Tuesday, May 31, 2011
Quiet
It's been a little quiet here, because, it's been a little quiet in my head. Just a little, of course, those whispering ghosts never do cease their haunting, but save for that, a somewhat calm has taken over me.
I find that calmness renders me uncreative, and words don't come as freely as when emotions come rushing to the fore. They stay dormant, waiting at the edge of my conciousness when I am but a still figure in the middle of an empty room.
I've moved house in early May. It's a much bigger, more comfortable...it makes me feel like I have a much wider space for my thoughts to float in. I feel small in my room, lying in the middle of it with a book tucked in my hands and pillows against my back and cushioning my head.
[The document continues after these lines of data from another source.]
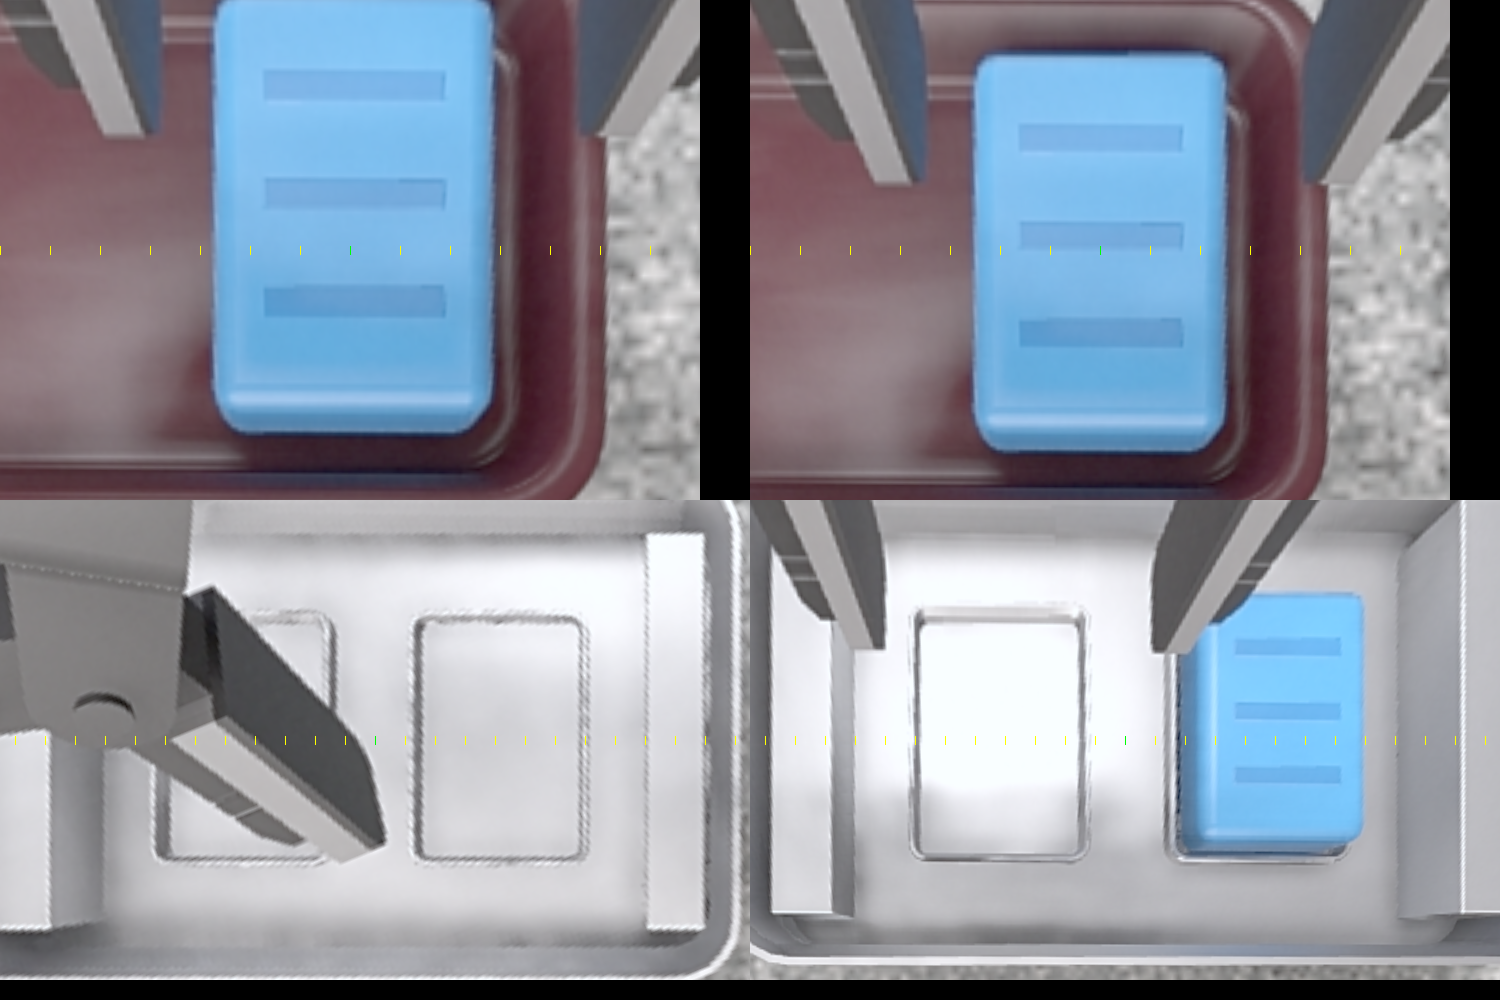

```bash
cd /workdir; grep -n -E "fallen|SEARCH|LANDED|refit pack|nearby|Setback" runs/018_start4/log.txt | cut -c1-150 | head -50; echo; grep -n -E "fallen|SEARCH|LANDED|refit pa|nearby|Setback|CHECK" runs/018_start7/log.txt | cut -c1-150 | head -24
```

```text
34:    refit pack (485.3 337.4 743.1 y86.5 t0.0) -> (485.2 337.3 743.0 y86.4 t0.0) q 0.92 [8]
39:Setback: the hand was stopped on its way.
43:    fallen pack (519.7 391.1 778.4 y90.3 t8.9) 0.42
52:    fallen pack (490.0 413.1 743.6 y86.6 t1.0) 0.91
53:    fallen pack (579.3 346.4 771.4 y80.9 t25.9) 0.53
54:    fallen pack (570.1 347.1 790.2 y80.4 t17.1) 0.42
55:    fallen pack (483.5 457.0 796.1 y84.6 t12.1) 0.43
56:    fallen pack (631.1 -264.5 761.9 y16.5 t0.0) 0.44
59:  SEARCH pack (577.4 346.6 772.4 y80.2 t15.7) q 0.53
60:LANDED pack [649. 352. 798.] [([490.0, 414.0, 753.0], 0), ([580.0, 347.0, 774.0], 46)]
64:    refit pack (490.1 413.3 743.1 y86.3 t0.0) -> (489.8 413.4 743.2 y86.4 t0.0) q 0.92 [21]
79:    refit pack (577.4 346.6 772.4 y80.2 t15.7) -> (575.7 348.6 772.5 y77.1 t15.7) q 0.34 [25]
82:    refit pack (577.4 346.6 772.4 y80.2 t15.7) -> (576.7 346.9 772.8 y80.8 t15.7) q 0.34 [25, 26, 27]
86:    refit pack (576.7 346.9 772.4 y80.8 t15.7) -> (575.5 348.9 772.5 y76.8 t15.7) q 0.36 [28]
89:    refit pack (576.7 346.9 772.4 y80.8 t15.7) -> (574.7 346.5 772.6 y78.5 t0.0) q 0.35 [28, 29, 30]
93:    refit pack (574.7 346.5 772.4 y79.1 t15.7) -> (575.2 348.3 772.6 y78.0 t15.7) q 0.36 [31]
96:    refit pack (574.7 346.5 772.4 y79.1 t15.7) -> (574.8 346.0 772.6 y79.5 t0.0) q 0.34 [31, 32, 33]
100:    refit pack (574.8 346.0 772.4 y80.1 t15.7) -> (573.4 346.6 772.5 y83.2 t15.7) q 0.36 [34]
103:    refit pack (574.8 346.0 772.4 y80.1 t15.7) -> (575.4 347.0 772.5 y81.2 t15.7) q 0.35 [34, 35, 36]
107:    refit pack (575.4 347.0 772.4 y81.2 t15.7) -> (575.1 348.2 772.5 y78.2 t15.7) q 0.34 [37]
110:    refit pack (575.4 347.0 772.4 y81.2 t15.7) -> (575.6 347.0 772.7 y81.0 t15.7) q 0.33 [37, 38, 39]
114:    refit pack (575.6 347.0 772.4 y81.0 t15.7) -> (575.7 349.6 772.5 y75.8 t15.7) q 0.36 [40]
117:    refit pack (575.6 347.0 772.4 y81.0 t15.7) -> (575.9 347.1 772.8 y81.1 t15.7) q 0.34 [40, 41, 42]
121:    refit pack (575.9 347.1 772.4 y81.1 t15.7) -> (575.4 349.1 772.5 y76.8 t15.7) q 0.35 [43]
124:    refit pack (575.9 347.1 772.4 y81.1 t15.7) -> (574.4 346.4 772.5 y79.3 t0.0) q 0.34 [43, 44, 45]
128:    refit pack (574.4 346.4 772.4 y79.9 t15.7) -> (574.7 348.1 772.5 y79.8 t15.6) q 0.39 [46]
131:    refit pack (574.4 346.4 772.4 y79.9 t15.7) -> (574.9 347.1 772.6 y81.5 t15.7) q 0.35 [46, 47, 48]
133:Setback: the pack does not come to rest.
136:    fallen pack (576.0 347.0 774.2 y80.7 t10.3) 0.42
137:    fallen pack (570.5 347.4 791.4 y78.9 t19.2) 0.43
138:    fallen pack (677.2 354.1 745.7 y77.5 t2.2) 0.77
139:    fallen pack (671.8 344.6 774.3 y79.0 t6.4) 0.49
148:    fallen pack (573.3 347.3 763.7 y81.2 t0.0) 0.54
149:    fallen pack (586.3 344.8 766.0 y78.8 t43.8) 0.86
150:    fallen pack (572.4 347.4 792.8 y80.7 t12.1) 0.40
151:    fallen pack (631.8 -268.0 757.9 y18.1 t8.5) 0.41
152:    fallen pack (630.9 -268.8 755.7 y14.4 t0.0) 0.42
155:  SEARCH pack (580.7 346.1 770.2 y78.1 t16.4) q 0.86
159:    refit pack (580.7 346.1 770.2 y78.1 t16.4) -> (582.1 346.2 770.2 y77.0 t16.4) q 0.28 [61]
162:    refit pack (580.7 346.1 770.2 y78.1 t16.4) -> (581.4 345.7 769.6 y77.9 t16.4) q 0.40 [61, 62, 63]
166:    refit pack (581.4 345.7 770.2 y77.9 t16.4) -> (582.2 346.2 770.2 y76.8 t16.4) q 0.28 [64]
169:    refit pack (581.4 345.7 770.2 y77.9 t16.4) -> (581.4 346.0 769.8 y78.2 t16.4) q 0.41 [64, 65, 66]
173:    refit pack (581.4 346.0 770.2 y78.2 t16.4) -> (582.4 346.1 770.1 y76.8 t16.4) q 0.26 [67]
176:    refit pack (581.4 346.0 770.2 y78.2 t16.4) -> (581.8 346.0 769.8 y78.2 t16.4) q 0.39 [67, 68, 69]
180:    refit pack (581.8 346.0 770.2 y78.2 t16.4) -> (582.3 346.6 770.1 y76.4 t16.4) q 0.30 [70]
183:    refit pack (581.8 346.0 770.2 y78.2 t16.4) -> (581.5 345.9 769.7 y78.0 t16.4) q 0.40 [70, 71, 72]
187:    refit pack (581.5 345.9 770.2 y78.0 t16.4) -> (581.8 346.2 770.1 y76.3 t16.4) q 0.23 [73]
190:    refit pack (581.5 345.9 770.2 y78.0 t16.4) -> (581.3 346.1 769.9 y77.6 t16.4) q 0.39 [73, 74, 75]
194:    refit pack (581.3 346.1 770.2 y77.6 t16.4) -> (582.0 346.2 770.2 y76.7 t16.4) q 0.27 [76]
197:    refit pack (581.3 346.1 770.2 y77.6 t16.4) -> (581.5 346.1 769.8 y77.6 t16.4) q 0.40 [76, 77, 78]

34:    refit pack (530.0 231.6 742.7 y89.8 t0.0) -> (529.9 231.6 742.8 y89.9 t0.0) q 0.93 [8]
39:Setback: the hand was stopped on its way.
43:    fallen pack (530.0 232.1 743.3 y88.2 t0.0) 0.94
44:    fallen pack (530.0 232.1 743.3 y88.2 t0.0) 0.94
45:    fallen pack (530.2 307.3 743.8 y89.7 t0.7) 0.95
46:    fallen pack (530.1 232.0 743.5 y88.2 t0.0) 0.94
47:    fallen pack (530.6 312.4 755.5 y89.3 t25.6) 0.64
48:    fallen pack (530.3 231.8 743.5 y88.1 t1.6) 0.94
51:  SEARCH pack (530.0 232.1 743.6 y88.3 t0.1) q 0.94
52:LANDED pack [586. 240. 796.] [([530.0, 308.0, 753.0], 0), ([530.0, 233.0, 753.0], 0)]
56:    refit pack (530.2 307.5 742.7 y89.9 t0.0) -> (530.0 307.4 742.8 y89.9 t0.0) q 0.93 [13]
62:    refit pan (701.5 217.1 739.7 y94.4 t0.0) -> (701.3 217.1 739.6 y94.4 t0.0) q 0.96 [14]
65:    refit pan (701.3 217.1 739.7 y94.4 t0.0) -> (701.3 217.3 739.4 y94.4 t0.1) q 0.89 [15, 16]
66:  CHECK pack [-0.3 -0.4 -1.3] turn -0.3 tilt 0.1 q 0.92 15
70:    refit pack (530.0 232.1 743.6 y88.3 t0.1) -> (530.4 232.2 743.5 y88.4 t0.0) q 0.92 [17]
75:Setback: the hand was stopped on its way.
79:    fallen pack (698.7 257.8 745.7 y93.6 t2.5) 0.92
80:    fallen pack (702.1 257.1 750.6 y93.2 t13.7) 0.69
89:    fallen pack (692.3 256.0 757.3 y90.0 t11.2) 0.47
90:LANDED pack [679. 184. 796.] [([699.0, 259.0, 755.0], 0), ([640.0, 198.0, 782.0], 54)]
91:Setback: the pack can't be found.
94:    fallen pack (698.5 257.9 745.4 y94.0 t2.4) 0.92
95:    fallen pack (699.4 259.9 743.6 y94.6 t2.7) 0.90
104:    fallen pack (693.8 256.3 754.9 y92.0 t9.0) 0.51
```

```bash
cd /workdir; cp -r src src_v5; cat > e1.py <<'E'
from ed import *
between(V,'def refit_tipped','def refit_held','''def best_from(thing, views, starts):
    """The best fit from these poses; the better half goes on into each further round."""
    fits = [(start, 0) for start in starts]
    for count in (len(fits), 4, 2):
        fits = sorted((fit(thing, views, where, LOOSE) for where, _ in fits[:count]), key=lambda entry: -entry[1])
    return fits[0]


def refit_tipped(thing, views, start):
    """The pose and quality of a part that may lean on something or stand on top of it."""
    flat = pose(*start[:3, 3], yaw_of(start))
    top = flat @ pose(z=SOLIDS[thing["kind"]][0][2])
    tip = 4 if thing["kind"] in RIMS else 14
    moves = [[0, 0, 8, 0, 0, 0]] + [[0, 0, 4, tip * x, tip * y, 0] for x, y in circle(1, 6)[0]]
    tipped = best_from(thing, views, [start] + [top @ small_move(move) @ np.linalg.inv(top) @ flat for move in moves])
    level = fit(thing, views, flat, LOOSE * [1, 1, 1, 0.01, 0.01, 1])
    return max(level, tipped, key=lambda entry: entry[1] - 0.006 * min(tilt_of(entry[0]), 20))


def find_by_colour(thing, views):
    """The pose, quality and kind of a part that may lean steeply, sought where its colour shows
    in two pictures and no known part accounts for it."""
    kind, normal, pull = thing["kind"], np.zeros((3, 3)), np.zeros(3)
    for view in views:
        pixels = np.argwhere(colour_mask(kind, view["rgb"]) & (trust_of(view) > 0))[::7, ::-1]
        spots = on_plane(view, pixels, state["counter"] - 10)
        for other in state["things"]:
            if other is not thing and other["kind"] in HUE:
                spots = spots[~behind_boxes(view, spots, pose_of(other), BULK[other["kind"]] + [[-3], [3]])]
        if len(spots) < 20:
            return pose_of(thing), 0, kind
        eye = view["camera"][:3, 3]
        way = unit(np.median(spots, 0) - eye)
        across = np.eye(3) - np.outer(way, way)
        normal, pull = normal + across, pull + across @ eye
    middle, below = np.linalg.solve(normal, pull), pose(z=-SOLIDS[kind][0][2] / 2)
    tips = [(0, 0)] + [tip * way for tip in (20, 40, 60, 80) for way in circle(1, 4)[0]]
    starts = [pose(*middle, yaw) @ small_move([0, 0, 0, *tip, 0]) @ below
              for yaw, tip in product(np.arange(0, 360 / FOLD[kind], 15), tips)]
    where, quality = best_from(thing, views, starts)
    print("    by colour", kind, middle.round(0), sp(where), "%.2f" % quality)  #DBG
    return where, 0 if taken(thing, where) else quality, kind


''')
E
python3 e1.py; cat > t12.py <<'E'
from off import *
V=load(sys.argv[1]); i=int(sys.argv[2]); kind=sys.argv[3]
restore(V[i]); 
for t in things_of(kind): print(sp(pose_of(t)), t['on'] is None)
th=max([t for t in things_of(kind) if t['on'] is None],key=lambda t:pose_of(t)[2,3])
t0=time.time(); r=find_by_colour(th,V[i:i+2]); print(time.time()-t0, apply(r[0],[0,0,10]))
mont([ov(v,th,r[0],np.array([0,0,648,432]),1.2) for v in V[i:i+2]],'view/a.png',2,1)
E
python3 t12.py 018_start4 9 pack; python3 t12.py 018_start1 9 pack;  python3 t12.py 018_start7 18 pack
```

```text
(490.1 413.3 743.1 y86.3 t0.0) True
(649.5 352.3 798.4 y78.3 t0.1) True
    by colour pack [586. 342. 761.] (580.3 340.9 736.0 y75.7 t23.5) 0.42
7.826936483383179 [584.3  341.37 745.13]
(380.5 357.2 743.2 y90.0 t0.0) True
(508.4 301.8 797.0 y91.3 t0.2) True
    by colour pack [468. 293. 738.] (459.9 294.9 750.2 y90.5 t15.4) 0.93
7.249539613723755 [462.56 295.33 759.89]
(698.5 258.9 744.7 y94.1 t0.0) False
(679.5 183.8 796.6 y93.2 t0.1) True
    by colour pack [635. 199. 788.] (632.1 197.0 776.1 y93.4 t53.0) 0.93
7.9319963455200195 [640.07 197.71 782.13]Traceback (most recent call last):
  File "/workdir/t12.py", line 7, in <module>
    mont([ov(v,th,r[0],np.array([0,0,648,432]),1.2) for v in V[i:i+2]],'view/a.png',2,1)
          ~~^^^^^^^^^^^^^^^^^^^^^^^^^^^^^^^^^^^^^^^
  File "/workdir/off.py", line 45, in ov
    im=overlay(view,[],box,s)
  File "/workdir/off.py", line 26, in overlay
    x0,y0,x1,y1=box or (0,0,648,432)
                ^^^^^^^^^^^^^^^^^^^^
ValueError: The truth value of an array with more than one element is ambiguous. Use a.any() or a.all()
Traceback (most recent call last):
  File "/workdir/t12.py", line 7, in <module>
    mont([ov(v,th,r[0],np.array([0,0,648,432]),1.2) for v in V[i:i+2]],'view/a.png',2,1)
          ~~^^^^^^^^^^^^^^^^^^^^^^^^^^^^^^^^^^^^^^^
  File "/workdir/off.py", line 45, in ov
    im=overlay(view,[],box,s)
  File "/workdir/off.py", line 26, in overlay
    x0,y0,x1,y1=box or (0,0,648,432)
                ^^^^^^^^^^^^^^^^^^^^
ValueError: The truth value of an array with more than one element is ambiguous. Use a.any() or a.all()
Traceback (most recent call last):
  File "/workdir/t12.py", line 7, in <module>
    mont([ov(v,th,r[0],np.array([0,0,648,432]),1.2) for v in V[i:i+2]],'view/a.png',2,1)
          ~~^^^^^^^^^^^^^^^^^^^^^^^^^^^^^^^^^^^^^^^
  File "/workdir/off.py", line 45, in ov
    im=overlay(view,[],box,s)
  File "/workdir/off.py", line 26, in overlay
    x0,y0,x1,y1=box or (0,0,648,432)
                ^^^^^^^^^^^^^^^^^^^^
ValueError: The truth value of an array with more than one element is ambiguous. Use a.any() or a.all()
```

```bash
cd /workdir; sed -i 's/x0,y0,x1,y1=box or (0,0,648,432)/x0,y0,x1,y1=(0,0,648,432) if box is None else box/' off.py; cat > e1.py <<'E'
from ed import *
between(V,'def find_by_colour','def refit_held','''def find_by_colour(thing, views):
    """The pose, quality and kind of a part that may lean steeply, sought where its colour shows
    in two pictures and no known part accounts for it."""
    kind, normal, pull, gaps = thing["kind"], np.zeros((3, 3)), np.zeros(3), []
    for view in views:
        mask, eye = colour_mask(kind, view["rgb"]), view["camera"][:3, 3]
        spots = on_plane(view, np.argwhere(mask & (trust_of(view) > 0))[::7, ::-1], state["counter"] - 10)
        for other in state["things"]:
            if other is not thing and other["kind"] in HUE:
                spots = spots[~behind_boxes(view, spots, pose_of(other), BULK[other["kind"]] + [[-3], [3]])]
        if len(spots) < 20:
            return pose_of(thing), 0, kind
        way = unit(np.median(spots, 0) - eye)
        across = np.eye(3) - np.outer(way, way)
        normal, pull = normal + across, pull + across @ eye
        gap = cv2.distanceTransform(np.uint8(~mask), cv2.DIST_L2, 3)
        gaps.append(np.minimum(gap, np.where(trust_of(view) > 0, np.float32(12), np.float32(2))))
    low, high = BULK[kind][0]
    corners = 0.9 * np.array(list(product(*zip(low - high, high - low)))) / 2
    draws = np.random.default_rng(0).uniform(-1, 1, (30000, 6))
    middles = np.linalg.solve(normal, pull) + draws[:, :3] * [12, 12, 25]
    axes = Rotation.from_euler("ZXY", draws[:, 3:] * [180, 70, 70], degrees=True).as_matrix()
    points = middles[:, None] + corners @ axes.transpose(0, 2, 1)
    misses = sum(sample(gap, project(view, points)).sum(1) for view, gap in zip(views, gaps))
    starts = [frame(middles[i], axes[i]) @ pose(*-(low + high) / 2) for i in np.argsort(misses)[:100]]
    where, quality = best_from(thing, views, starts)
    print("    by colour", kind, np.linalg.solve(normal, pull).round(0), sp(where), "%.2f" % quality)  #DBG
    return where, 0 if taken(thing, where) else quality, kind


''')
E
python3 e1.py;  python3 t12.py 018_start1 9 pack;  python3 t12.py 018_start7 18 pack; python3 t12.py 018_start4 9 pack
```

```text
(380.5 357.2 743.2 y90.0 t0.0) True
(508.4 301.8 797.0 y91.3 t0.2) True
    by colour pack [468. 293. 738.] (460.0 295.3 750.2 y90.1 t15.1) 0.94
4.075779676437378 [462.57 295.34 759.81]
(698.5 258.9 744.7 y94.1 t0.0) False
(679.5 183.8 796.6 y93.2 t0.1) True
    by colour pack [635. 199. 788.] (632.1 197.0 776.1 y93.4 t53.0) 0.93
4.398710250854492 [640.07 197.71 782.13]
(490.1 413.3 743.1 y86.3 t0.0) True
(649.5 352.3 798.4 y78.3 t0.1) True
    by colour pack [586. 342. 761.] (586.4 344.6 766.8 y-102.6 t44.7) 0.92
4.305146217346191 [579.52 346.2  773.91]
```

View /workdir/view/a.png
The house is somewhat expensive, yes; a worry that is at the back of my mind. But for the moment, I do not want this worry to mar the peaceful surface of my calm.
In my quietness, I've been feeling content. Put aside all the worries and the troubling outside my door, and I am in a little piece of solace. A part where no one can hurt me. Like I say so many times and never tire of saying, I have a wonderful family who loves me in spite of it all, who is always there for me. A significant other who tirelessly stands by my side, loving and giving, and is my rock who keeps me grounded. And I have friends whom, despite the length and breadth of our separation, care for me.
Life is always good if you take the time to find the things that make you happy. Sometimes you have to close your eyes for a while, and let them sink down into the depths of the recesses of your mind and let them be forgotten. Instead, hang on to the floating lifelines at the surface. Quietly but surely, you'll reach the shore.